What Do Gorillas Think of Face Masks?

Hello, my dears? Are you still there?
For me, I am still with you, trust me!
The reason why you haven’t heard from me for a while is that I was busy busy busy working with two different TV crews. They wanted to capture the best of Volcanoes National Park — and when you work with camera people time flows differently. I previously told you that I was doing two-week shifts. Well, with these media professionals, the two weeks became many more; it was one long, uninterrupted job.

But I didn’t mind. It is critical that we show the world gorillas and all of the other attractions we have on our volcanoes!
I tell you, those guys know exactly what they want! To meet their targets I would get up before the sunrise, or stay in the bush for extremely long sessions. One day, they would want a silverback climbing a tree! Then the next day they would want gorillas having sex! And all those behaviours needed to happen within the one and only gorilla group we were following. It was a real challenge, but very rewarding when all went well.
In this episode, I want to tell you about the face masks we now wear daily.

As the entire world struggles with the pandemic of Covid-19, rangers and gorillas are no exception. We are best friends with them, we are family, and I am sure that the way rangers know gorillas’ personalities, gorillas also know rangers’ characters. Who knows, maybe they even give us names the way we name them?!
We recognise individuals based on their unique nose shapes, and I have no idea what they use to recognise us. But covering most of our faces with masks definitely doesn’t help!
Gorillas associate masks with gorilla doctors … and they don’t like them! Unaware of the essential role they play, these wild primates see medical personnel as very disruptive, even threatening. You can imagine: somebody you don’t know, with a covered face, starts messing around with your family, even putting some of your members to sleep at times! These are the mask-wearers they have previously known.
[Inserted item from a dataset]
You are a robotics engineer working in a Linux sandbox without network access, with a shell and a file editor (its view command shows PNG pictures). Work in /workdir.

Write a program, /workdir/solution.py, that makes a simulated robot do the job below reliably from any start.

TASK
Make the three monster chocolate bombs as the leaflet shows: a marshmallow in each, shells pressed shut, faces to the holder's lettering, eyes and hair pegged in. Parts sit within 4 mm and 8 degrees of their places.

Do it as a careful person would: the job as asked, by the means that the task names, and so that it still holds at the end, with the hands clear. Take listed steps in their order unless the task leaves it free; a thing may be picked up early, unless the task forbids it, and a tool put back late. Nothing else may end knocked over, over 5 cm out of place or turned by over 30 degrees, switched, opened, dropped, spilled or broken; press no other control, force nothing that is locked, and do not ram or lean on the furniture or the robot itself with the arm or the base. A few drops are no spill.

So, it took our hairy friends a while before they got comfortable with us wearing masks. Actually, because they did not initially recognise us, some silverbacks and blackbacks wanted to attack us! But humans and gorillas are alike in many ways, one of them being that we are capable of adapting to new situations. So eventually they figured us out, and we were again friends, even without access to full views of our faces.
Conservation professionals had long pressured us to wear masks for the gorillas’ protection — many years before the pandemic reached Rwanda on 15 March 2020 — and now that we are used to them there is probably no way back. It isn’t easy, as most of you have found out yourselves. But we, the rangers, will also adjust to masks, as have our powerful forest friends!
featured photo by Marcus Westberg
This is change because even human being can be scared if they see unusual face, thank you for good work done of getting used to them, I think it was not easy
The world has lost the beauty, I don’t even know how my knew neighbor looks like due to masks. So disgusting
Ha ha, our Julius, I kinda understand the sentiment BUT: these masks are there solely to protect the gorillas themselves from this unfortunate human virus…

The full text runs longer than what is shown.